Patric NOTTRET   POISON VERT

 

PREMIER ROMAN : POISON VERT DE PATRIC NOTTRET

De la jungle parisienne a la foret sud-americaine

Dans l'interminable liste des thrillers qui plombent les sorties estivales, il y a heureusement quelques perles qui sortent de "l'ordinaire serial killer".

Par Bernard Chappuis

Ce n'est pas tant la couverture de Poison vert qui sollicite l'attention mais plutôt l'argumentaire de l'éditeur. "Le résultat se situe quelque part entre les aventures de Pepe Carvalho, les thrillers de Michael Crichton et "A la poursuite du diamant vert" !" Avec ce premier roman, Patric Nottret est à la hauteur du compliment.

"L'animal le plus dangereux de la planète juste après l'inspecteur des impôts est un petit cône, un escargot marin aux couleurs splendides qui pratique l'art de la sarbacane et qui a inventé bien avant nous la seringue jetable." Cette précision lâchée entre deux roupillons par Serge "Lucrèce" Méjaville, un chimiste à l'embonpoint sympathique et portant, sous toutes les latitudes, un noeud papillon (dort-il avec?) donne le ton. C'est drôle et plein d'anecdotes insolites sur le monde végétal et animal. Agronome de formation, Patric Nottret se retrouve sans doute un peu dans Lucrèce mais aussi dans son héros, Pierre Sénéchal. La quarantaine athlétique, cet ancien militant écologique est affecté à la Section de répression des fraudes et délits sur l'environnement (FREDE). A l'évidence, il n'est pas près de manquer de boulot. Côté culture, il vénère Mozart mais l'assassine en sifflotant son répertoire lyrique et cite volontiers Shakespeare dans la conversation. "Allez, "Oeil de triton, orteils de grenouilles" comme disent les sorcières de Macbeth, version Sénéchal". Le détective est appelé dans la forêt de Chevreuse où un homme a été assassiné. Ce n'est pas tant le décor qui explique la présence de l'"écoflic" mais la découverte de cinq feuilles vertes et des graines qui ne sont pas censées exister.

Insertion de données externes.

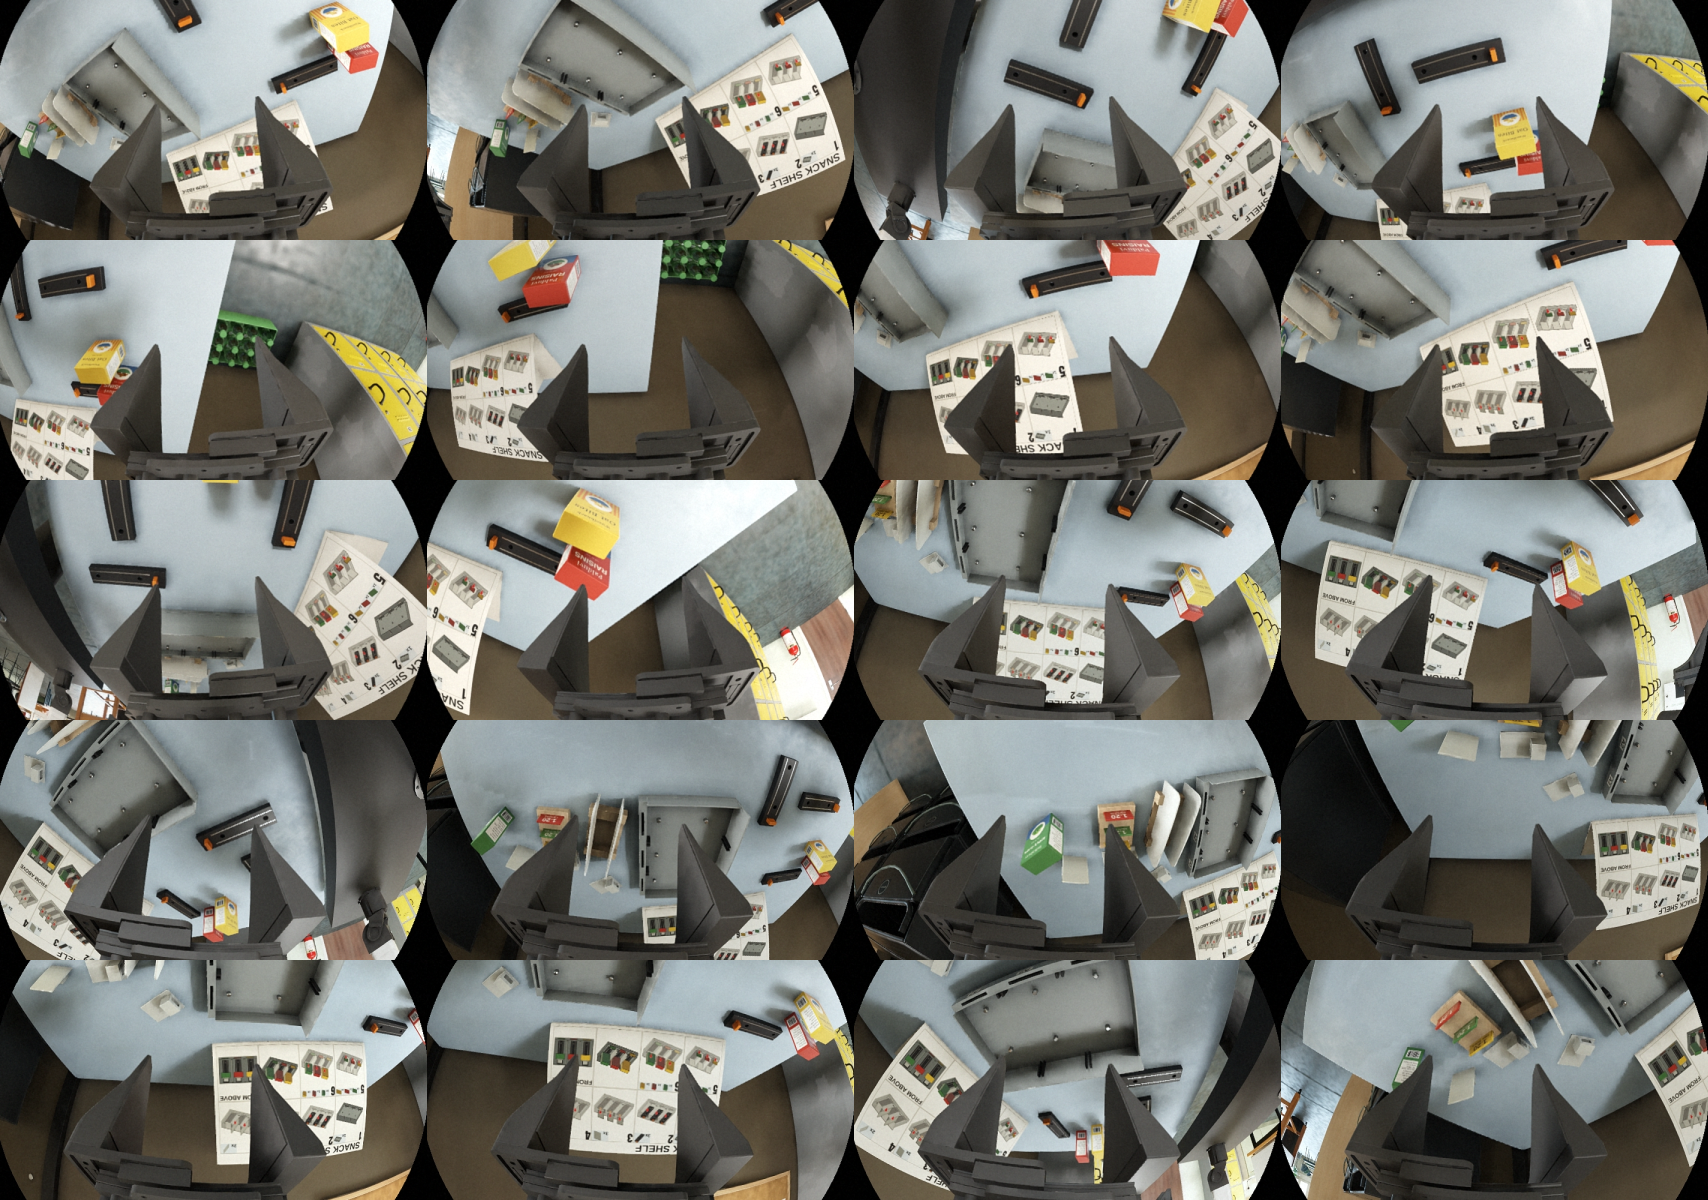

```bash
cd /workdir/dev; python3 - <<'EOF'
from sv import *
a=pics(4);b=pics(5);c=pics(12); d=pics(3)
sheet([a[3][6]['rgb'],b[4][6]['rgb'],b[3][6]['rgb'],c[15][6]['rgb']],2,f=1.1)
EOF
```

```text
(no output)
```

D'où deux questions qui se posent d'entrée; d'où proviennent ces feuilles et qu'est-ce que le mort inconnu voulait en faire?

En Amazonie, il existe 80 000 espèces de plantes à fleurs, explique à Sénéchal une adorable vieille botaniste. "Nombreuses sont celles qui rentrent dans les recettes thérapeutiques des chamans. Quelle chance aurais-tu, si tu étais médecin, mon chou, de préparer une de ces recettes sans te tromper? Quelle partie utiliser ? A quelle dose?" Or ces plantes aux phénoménales propriétés intéressent grandement certains labos pharmaceutiques. Remontant cette piste verte, Sénéchal et Lucrèce vont finir par débarquer en Guyane puis au Surinam. Un pays recouvert par la jungle où "le père Bon Dieu roule ses barriques", où "la vie n'est pas toujours hydraulique". Un coin encore qui pique la curiosité avec sa faune armée (moustiques, sangsues, araignées, scorpions, reptiles, vampires, scolopendre, etc.) et ses mercenaires en état de guerre. De quoi être vert de peur.

On attendait depuis longtemps un thriller qui marie l'humour et l'aventure, l'érudition et la fiction. Un petit bémol peut-être? L'explication finale s'avère un peu longue. Un détail qui n'enlève rien au plaisir de la découverte d'un nouveau sous-genre, l'"écopolar".